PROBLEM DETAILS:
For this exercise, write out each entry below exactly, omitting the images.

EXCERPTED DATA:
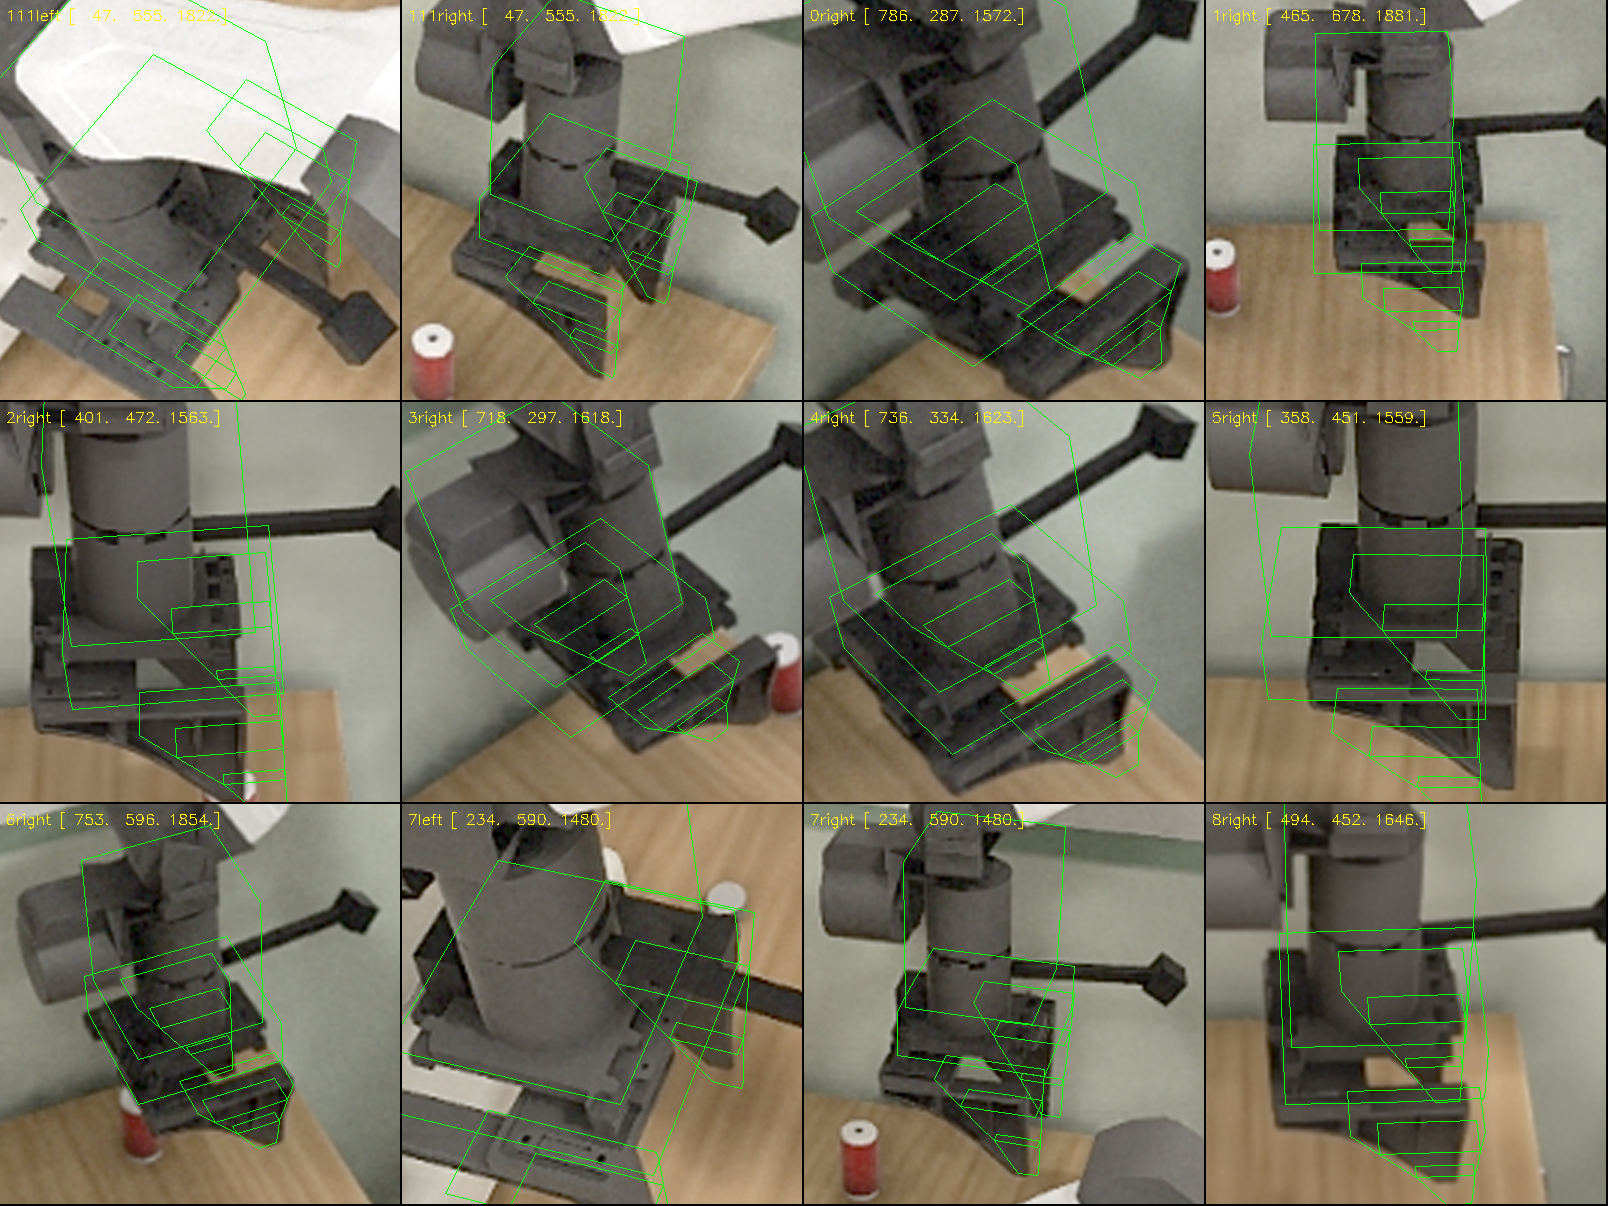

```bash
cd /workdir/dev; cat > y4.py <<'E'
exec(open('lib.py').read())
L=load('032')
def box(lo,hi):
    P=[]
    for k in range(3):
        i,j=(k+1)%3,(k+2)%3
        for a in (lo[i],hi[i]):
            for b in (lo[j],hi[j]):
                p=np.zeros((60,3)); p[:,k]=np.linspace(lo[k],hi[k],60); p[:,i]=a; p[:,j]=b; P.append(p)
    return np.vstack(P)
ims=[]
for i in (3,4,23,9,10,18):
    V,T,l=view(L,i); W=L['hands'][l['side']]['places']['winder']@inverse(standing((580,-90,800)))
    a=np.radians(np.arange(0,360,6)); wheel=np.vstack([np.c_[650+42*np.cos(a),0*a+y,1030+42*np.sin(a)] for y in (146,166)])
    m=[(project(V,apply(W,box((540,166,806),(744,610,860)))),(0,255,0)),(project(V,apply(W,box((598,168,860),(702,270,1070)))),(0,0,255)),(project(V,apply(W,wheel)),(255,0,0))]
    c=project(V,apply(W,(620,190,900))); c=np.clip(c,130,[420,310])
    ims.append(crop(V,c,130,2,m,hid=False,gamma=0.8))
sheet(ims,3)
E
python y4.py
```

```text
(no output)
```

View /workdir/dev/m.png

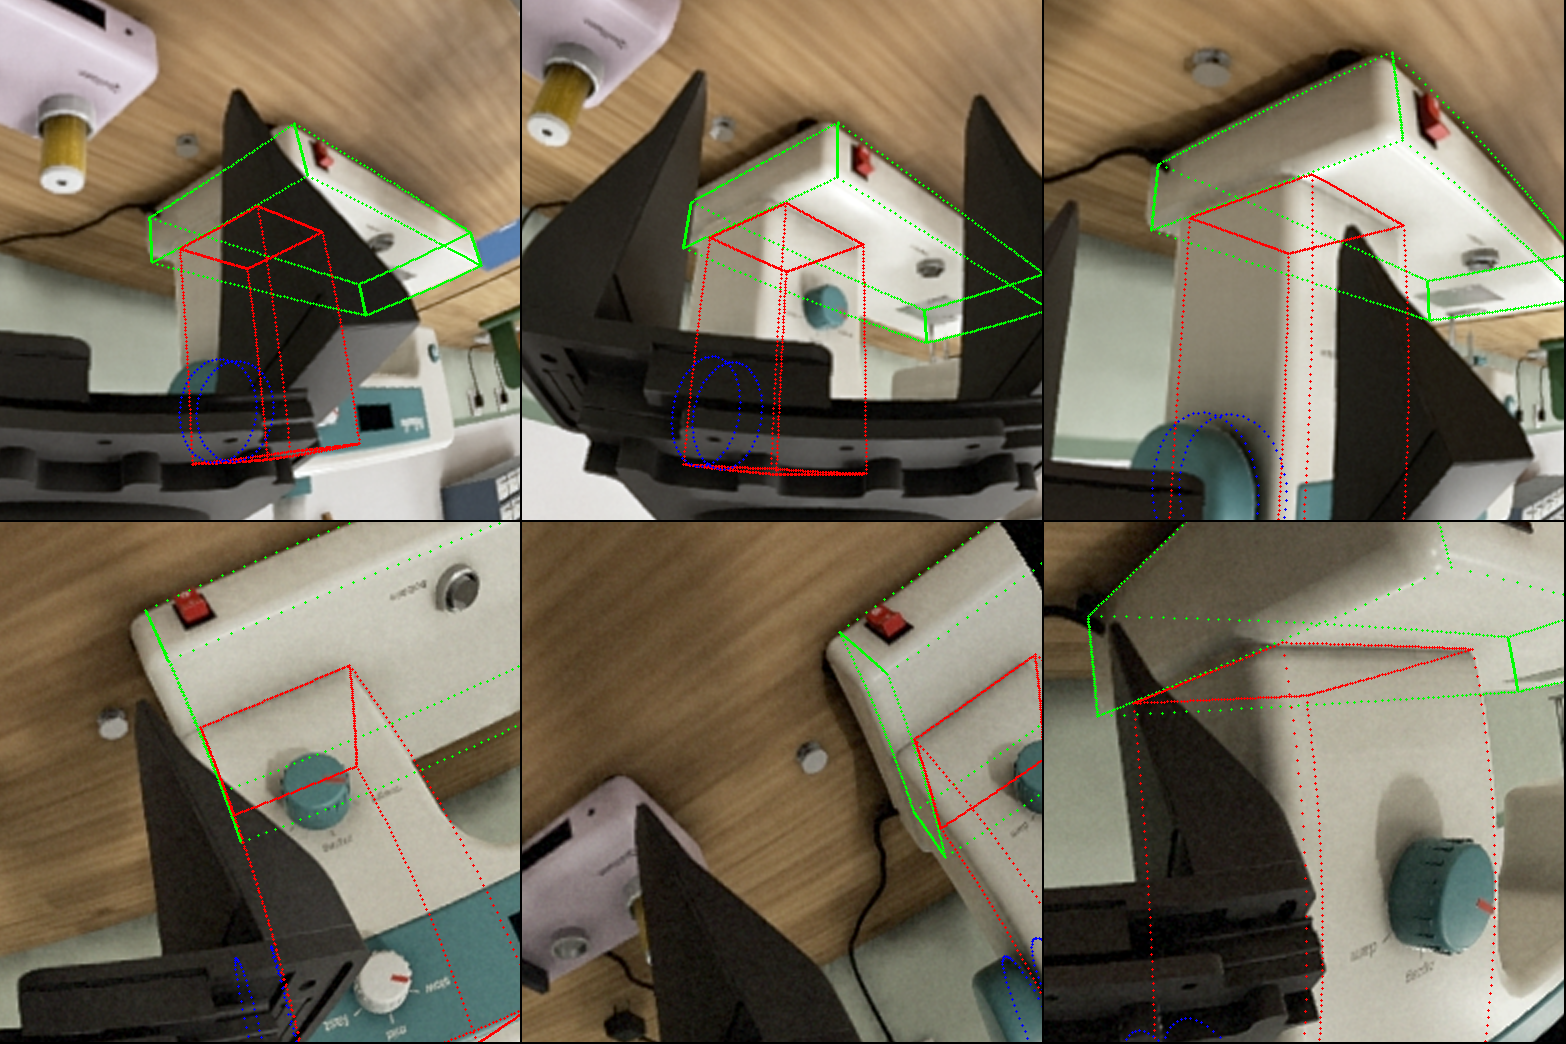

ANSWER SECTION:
```bash
cd /workdir/dev; cat > y4.py <<'E'
exec(open('lib.py').read())
L=load('032')
def box(lo,hi):
    P=[]
    for k in range(3):
        i,j=(k+1)%3,(k+2)%3
        for a in (lo[i],hi[i]):
            for b in (lo[j],hi[j]):
                p=np.zeros((60,3)); p[:,k]=np.linspace(lo[k],hi[k],60); p[:,i]=a; p[:,j]=b; P.append(p)
    return np.vstack(P)
ims=[]
for i in (3,4,23,9,10,18):
    V,T,l=view(L,i); W=L['hands'][l['side']]['places']['winder']@inverse(standing((580,-90,800)))
    a=np.radians(np.arange(0,360,6)); wheel=np.vstack([np.c_[650+42*np.cos(a),0*a+y,1030+42*np.sin(a)] for y in (146,166)])
    m=[(project(V,apply(W,box((540,166,806),(744,610,860)))),(0,255,0)),(project(V,apply(W,box((598,168,860),(702,270,1070)))),(0,0,255)),(project(V,apply(W,wheel)),(255,0,0))]
    c=project(V,apply(W,(620,190,900))); c=np.clip(c,130,[420,310])
    ims.append(crop(V,c,130,2,m,hid=False,gamma=0.8))
sheet(ims,3)
E
python y4.py
```

```text
(no output)
```

View /workdir/dev/m.png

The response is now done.